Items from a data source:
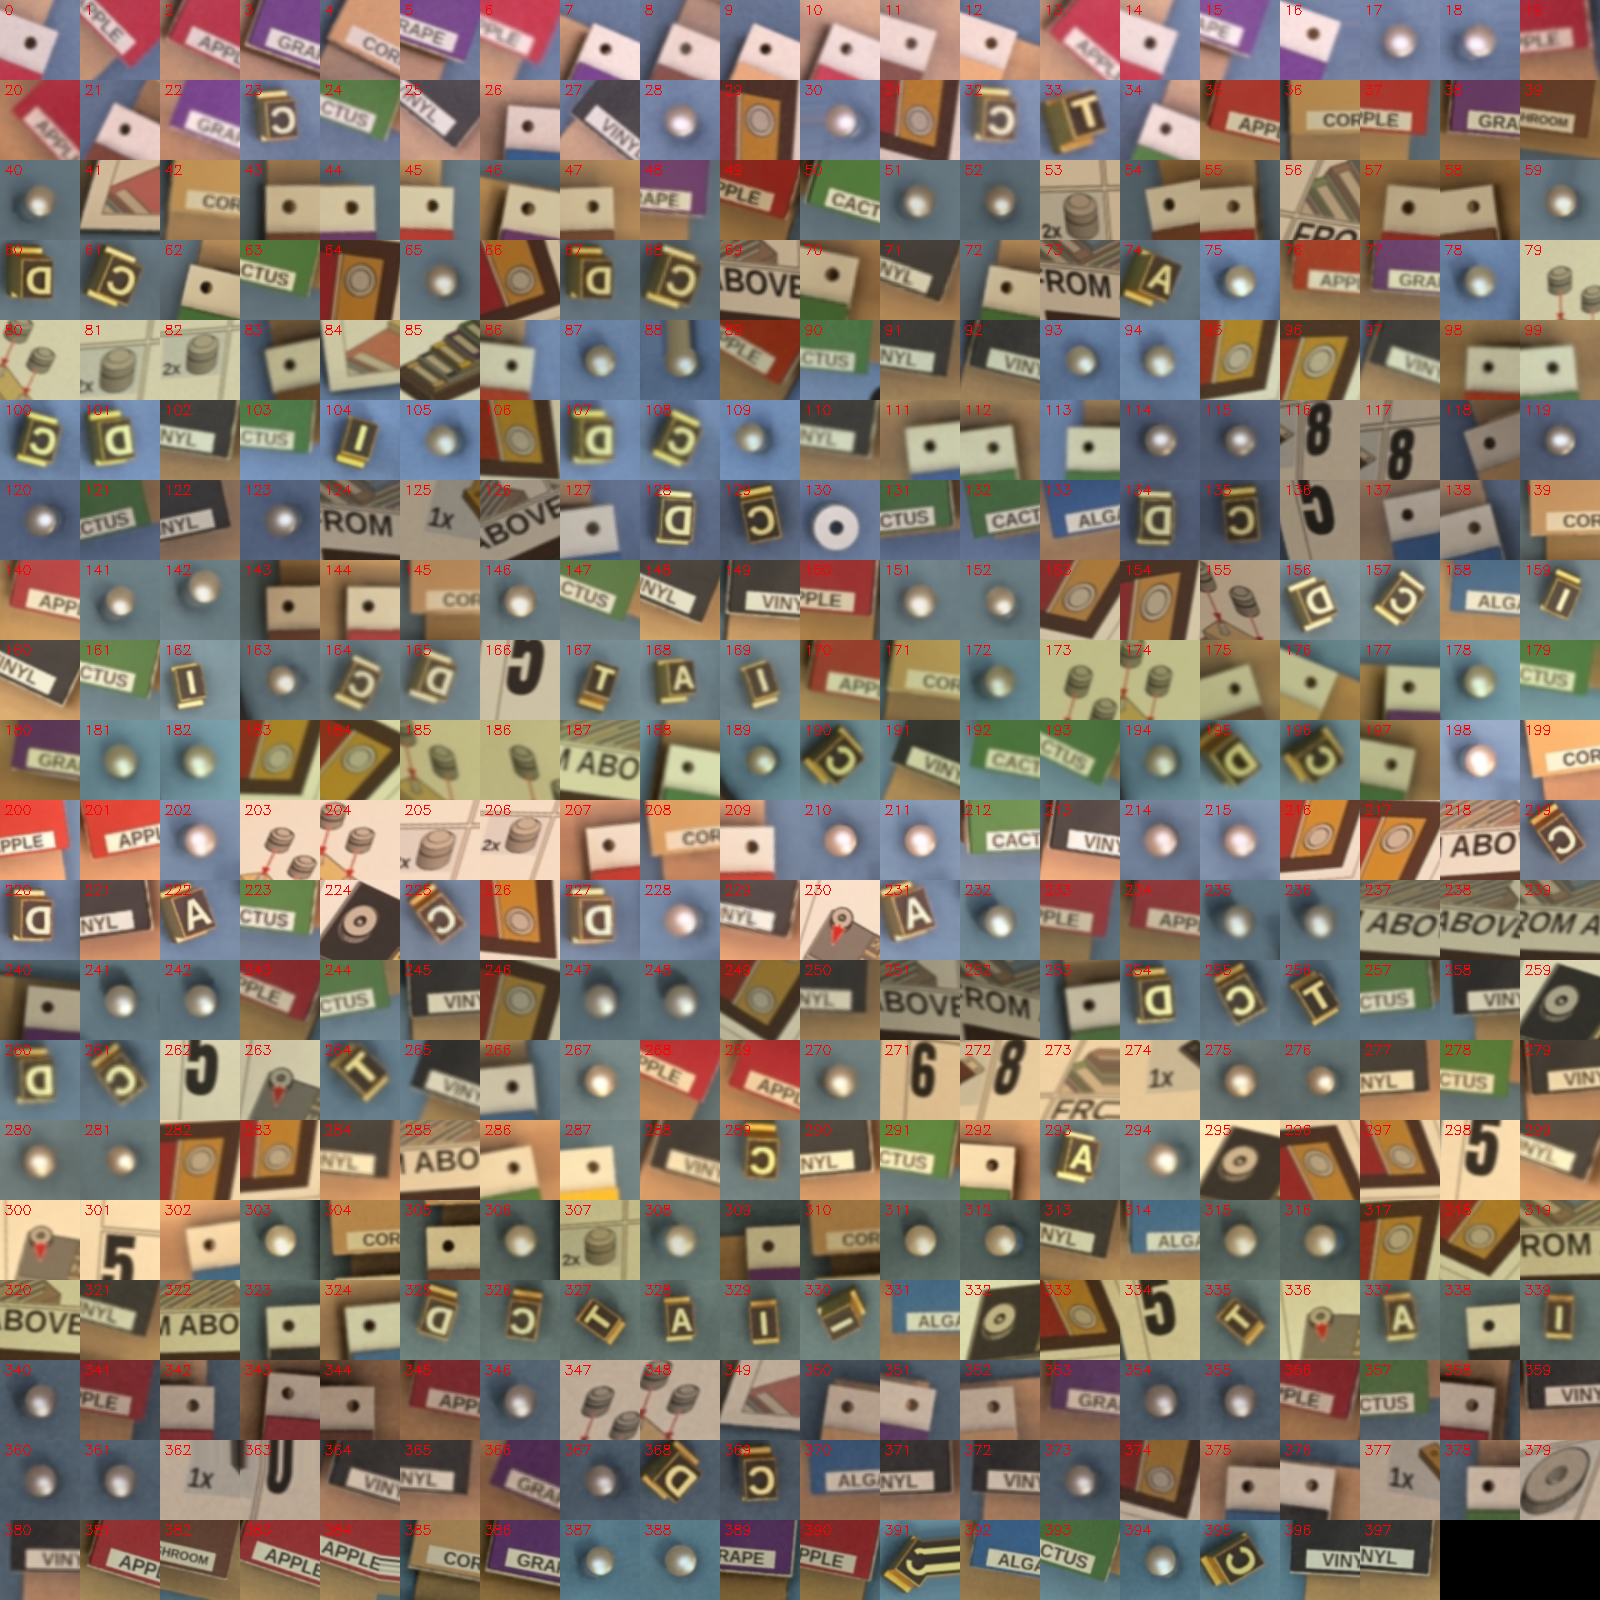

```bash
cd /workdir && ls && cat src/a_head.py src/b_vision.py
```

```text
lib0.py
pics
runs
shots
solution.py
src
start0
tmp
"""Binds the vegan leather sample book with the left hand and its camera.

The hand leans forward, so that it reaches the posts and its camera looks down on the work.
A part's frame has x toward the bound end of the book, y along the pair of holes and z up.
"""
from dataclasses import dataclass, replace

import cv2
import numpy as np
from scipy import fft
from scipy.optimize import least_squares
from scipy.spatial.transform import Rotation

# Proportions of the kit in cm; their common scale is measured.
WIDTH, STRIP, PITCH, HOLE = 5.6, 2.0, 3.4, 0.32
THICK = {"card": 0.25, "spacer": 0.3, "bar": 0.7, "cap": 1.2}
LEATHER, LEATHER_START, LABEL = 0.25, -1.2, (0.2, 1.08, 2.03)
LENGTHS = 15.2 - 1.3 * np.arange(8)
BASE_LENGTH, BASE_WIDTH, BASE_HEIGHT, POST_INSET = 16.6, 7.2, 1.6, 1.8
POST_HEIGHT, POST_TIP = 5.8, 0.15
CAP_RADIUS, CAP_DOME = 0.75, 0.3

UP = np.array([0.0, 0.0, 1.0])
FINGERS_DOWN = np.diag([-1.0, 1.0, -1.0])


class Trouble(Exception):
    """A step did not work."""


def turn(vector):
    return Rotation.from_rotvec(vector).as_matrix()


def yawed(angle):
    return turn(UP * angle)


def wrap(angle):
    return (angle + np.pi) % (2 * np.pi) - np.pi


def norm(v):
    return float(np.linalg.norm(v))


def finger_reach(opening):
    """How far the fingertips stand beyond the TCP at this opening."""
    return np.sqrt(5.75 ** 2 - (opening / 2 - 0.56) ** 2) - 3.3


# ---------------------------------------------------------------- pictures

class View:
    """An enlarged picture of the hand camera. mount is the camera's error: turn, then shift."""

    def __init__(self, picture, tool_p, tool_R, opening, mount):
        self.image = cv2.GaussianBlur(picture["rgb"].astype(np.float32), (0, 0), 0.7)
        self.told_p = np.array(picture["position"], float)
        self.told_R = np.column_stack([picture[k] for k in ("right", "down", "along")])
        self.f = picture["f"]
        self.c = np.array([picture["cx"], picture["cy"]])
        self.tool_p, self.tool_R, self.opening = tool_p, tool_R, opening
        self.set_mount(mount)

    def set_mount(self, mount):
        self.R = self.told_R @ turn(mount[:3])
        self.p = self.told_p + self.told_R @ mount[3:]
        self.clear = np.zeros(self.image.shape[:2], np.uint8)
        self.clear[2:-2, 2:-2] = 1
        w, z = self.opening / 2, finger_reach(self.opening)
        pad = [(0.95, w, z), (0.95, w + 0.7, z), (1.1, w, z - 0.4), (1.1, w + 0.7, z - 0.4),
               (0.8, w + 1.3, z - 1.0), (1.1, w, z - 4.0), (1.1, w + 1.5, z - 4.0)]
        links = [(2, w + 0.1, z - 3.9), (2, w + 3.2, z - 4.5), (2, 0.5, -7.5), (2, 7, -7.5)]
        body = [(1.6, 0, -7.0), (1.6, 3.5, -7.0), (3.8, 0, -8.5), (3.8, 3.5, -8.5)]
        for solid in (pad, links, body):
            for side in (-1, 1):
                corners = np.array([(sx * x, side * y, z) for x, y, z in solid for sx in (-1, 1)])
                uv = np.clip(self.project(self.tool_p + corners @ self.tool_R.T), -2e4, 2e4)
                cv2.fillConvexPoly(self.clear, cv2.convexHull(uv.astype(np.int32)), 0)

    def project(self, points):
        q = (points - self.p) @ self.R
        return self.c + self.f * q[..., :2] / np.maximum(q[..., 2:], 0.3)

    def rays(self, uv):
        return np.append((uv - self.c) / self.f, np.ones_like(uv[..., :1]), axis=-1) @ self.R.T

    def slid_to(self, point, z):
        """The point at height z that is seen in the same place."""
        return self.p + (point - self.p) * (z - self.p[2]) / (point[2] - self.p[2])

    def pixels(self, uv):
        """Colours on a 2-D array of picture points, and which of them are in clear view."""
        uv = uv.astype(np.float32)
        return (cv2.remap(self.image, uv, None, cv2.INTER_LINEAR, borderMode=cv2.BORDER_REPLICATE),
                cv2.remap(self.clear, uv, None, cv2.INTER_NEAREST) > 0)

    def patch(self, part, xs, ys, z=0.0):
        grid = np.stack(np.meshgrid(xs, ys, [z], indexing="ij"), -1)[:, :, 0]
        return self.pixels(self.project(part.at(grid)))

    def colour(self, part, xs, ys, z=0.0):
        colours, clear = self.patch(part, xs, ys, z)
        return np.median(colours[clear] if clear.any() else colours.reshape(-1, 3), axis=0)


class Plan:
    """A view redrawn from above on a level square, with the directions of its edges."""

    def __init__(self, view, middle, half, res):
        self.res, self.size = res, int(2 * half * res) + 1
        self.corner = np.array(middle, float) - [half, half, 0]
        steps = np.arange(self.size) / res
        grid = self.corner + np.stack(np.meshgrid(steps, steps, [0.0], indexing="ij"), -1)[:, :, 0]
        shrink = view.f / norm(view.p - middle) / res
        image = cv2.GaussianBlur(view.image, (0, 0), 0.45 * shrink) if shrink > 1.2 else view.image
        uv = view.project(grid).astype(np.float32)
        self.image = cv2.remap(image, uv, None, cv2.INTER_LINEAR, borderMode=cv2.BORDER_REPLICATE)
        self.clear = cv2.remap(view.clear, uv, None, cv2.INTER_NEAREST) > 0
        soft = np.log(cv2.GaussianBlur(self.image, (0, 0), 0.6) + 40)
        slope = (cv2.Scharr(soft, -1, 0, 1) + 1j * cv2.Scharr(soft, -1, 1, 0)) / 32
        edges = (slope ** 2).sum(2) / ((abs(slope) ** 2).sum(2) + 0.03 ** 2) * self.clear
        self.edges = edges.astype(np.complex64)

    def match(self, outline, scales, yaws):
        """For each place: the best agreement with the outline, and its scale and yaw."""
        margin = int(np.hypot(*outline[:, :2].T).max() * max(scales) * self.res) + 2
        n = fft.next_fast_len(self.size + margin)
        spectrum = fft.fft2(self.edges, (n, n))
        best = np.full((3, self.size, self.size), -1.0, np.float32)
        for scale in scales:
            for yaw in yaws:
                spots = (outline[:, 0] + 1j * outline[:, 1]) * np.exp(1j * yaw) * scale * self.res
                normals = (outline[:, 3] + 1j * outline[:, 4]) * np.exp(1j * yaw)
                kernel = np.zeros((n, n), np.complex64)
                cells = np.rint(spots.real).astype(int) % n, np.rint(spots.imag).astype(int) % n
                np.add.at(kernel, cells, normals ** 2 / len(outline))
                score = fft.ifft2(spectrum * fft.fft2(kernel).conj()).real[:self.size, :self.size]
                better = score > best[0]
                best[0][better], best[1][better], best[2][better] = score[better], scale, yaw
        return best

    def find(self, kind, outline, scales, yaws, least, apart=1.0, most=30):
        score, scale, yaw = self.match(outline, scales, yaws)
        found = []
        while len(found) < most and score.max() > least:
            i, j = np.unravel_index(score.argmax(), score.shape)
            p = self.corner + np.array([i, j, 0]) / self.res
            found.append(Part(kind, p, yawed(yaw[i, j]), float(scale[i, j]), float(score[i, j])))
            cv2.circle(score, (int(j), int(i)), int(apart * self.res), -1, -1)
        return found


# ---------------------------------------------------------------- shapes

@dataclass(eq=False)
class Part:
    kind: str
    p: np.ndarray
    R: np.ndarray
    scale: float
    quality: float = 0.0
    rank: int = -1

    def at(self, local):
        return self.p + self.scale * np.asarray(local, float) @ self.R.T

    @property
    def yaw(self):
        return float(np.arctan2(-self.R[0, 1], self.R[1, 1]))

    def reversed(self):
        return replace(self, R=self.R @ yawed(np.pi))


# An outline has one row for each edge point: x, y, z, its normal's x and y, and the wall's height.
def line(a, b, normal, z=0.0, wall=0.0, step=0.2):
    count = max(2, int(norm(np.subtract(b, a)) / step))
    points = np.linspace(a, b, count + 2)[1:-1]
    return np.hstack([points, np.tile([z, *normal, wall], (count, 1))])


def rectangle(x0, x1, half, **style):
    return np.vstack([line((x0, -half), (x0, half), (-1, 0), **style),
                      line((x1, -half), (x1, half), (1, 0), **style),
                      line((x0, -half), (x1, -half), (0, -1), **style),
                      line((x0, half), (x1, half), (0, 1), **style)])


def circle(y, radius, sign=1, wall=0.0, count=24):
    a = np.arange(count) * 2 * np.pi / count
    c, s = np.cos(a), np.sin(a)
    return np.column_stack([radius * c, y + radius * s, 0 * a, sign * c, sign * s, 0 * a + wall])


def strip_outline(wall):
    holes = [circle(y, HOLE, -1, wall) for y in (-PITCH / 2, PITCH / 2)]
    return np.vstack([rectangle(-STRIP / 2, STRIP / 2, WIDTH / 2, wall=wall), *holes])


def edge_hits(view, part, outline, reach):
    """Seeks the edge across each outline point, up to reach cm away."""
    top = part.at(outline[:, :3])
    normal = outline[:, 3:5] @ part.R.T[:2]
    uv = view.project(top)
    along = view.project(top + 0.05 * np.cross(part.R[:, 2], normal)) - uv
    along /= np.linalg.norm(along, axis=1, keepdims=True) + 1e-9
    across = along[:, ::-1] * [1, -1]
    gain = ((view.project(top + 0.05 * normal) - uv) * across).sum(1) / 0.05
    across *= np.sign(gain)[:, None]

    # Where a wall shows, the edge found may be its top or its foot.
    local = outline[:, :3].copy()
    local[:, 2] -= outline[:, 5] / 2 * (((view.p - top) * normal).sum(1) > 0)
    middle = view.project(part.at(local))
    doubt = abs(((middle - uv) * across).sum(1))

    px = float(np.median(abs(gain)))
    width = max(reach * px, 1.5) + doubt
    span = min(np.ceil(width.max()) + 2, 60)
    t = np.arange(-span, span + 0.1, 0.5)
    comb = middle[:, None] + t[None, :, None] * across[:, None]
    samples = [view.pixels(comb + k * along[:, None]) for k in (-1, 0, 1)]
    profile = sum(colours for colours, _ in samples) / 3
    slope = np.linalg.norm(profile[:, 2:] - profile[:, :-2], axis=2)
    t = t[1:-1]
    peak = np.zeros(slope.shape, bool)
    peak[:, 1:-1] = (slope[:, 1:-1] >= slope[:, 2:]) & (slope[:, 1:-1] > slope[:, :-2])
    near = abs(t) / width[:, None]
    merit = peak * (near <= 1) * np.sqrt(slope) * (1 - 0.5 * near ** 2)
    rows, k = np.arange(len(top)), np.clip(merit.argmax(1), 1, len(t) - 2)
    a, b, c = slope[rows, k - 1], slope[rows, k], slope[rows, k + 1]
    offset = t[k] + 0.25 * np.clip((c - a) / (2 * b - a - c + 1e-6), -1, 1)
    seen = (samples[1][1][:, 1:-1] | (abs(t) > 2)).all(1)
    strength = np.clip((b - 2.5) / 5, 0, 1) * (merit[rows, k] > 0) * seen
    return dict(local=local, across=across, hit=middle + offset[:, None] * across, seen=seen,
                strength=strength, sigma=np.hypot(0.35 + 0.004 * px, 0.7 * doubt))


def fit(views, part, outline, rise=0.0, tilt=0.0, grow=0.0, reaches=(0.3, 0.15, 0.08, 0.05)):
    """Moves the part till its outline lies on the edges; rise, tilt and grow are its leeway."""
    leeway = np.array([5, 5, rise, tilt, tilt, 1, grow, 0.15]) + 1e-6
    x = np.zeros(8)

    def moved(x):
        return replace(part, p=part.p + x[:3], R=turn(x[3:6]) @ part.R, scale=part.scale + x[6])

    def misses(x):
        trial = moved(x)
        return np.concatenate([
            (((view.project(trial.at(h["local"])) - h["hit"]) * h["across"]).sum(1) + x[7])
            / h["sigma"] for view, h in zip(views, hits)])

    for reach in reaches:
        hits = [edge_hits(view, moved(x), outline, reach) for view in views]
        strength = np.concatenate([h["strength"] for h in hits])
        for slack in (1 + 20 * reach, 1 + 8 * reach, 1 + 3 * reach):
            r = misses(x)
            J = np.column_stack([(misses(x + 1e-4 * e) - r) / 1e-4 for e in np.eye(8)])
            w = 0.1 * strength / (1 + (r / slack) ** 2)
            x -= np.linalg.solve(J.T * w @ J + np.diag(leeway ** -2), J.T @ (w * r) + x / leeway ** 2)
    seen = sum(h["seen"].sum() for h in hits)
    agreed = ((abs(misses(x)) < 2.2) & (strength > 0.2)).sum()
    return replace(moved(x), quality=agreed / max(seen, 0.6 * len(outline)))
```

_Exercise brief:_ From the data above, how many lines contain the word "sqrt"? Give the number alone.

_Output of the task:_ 2